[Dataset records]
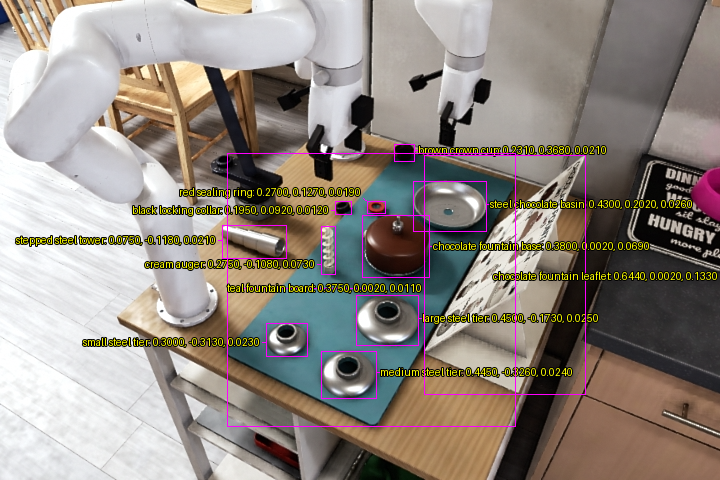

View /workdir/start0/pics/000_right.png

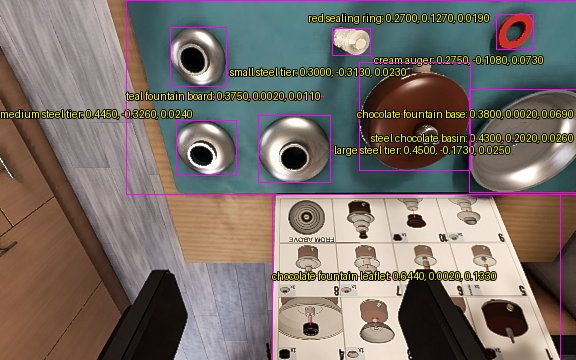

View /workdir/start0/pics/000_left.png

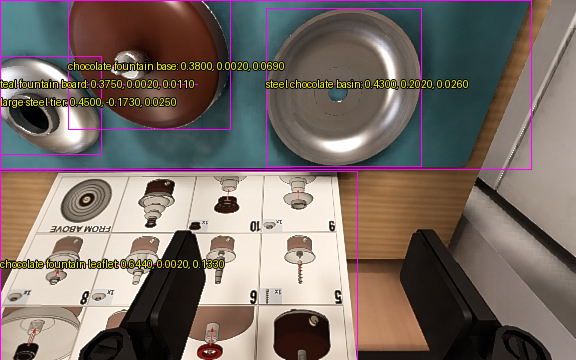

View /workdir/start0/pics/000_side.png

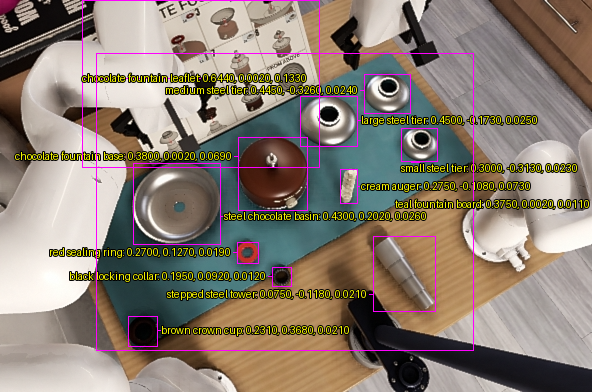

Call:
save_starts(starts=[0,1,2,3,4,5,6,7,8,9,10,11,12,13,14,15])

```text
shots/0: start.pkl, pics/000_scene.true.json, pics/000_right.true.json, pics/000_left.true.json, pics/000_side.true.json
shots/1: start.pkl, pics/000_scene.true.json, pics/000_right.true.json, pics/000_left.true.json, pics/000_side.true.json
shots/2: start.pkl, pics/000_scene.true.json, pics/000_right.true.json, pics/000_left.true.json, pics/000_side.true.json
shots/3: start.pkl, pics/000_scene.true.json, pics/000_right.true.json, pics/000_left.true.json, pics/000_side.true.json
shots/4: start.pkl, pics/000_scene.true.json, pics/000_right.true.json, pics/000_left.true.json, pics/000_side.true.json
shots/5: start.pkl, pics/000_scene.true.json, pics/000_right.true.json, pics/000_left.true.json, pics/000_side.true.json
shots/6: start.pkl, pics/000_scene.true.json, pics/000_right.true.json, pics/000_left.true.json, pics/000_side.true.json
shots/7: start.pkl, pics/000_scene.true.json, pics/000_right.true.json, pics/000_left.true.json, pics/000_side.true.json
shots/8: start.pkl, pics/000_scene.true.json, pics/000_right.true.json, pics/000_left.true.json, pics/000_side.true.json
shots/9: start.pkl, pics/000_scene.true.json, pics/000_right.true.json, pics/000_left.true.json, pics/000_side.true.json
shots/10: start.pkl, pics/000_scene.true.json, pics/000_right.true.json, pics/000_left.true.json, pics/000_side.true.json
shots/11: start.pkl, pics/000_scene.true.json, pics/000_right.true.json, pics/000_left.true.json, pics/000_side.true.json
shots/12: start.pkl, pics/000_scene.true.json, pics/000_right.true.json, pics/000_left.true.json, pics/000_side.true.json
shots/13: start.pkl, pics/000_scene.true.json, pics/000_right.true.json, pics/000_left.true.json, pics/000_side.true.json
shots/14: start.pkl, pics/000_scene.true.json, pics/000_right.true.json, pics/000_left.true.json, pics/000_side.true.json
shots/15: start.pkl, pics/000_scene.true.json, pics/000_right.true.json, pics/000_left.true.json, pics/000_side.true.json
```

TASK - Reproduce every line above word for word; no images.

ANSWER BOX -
View /workdir/start0/pics/000_right.png


View /workdir/start0/pics/000_left.png


View /workdir/start0/pics/000_side.png


Call:
save_starts(starts=[0,1,2,3,4,5,6,7,8,9,10,11,12,13,14,15])

```text
shots/0: start.pkl, pics/000_scene.true.json, pics/000_right.true.json, pics/000_left.true.json, pics/000_side.true.json
shots/1: start.pkl, pics/000_scene.true.json, pics/000_right.true.json, pics/000_left.true.json, pics/000_side.true.json
shots/2: start.pkl, pics/000_scene.true.json, pics/000_right.true.json, pics/000_left.true.json, pics/000_side.true.json
shots/3: start.pkl, pics/000_scene.true.json, pics/000_right.true.json, pics/000_left.true.json, pics/000_side.true.json
shots/4: start.pkl, pics/000_scene.true.json, pics/000_right.true.json, pics/000_left.true.json, pics/000_side.true.json
shots/5: start.pkl, pics/000_scene.true.json, pics/000_right.true.json, pics/000_left.true.json, pics/000_side.true.json
shots/6: start.pkl, pics/000_scene.true.json, pics/000_right.true.json, pics/000_left.true.json, pics/000_side.true.json
shots/7: start.pkl, pics/000_scene.true.json, pics/000_right.true.json, pics/000_left.true.json, pics/000_side.true.json
shots/8: start.pkl, pics/000_scene.true.json, pics/000_right.true.json, pics/000_left.true.json, pics/000_side.true.json
shots/9: start.pkl, pics/000_scene.true.json, pics/000_right.true.json, pics/000_left.true.json, pics/000_side.true.json
shots/10: start.pkl, pics/000_scene.true.json, pics/000_right.true.json, pics/000_left.true.json, pics/000_side.true.json
shots/11: start.pkl, pics/000_scene.true.json, pics/000_right.true.json, pics/000_left.true.json, pics/000_side.true.json
shots/12: start.pkl, pics/000_scene.true.json, pics/000_right.true.json, pics/000_left.true.json, pics/000_side.true.json
shots/13: start.pkl, pics/000_scene.true.json, pics/000_right.true.json, pics/000_left.true.json, pics/000_side.true.json
shots/14: start.pkl, pics/000_scene.true.json, pics/000_right.true.json, pics/000_left.true.json, pics/000_side.true.json
shots/15: start.pkl, pics/000_scene.true.json, pics/000_right.true.json, pics/000_left.true.json, pics/000_side.true.json
```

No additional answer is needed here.